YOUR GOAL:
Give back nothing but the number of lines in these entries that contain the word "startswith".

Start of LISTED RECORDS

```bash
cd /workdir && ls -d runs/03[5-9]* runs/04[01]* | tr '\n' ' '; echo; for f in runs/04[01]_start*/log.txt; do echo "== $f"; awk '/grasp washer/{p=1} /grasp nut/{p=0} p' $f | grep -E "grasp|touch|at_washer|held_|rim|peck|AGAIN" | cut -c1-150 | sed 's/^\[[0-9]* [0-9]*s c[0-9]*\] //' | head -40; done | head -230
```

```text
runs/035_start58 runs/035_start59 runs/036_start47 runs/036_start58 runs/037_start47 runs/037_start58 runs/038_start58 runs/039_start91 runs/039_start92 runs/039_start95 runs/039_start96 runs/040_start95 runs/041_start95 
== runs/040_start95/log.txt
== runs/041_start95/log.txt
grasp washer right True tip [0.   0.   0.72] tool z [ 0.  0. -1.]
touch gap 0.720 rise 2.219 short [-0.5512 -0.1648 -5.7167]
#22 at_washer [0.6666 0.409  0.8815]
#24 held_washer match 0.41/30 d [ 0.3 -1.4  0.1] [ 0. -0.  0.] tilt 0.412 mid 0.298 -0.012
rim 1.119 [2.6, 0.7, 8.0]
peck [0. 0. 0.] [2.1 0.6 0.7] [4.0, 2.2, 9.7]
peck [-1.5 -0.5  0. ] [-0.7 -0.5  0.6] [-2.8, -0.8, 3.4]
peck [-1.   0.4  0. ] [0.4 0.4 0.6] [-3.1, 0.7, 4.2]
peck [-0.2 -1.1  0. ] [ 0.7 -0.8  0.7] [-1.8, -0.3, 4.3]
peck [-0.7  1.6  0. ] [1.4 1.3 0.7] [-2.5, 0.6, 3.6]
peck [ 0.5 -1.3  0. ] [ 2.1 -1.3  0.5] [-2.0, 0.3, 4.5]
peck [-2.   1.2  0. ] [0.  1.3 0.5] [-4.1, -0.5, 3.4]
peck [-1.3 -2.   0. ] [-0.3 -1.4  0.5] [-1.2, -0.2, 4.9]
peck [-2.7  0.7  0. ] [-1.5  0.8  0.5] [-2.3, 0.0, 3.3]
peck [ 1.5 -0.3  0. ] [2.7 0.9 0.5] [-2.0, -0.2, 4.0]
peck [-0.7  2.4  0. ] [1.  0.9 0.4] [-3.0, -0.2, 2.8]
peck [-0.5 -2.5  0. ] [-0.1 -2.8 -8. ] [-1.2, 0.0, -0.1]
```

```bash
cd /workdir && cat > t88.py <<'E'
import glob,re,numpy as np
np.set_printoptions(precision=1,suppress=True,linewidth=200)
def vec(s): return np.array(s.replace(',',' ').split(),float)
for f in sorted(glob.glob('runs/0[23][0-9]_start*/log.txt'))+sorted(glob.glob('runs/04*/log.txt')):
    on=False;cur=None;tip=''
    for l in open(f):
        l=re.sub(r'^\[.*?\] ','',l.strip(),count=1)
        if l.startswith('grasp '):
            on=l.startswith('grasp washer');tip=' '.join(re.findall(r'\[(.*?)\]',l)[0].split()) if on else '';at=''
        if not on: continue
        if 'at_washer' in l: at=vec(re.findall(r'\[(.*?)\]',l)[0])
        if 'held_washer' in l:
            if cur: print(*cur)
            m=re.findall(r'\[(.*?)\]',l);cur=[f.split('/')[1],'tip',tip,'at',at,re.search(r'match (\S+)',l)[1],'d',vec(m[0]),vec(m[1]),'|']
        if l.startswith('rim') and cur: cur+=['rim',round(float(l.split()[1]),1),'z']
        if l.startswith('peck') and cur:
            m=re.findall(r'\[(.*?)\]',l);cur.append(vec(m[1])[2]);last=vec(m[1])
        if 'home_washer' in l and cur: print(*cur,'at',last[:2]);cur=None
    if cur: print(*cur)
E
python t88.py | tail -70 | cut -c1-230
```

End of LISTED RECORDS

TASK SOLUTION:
4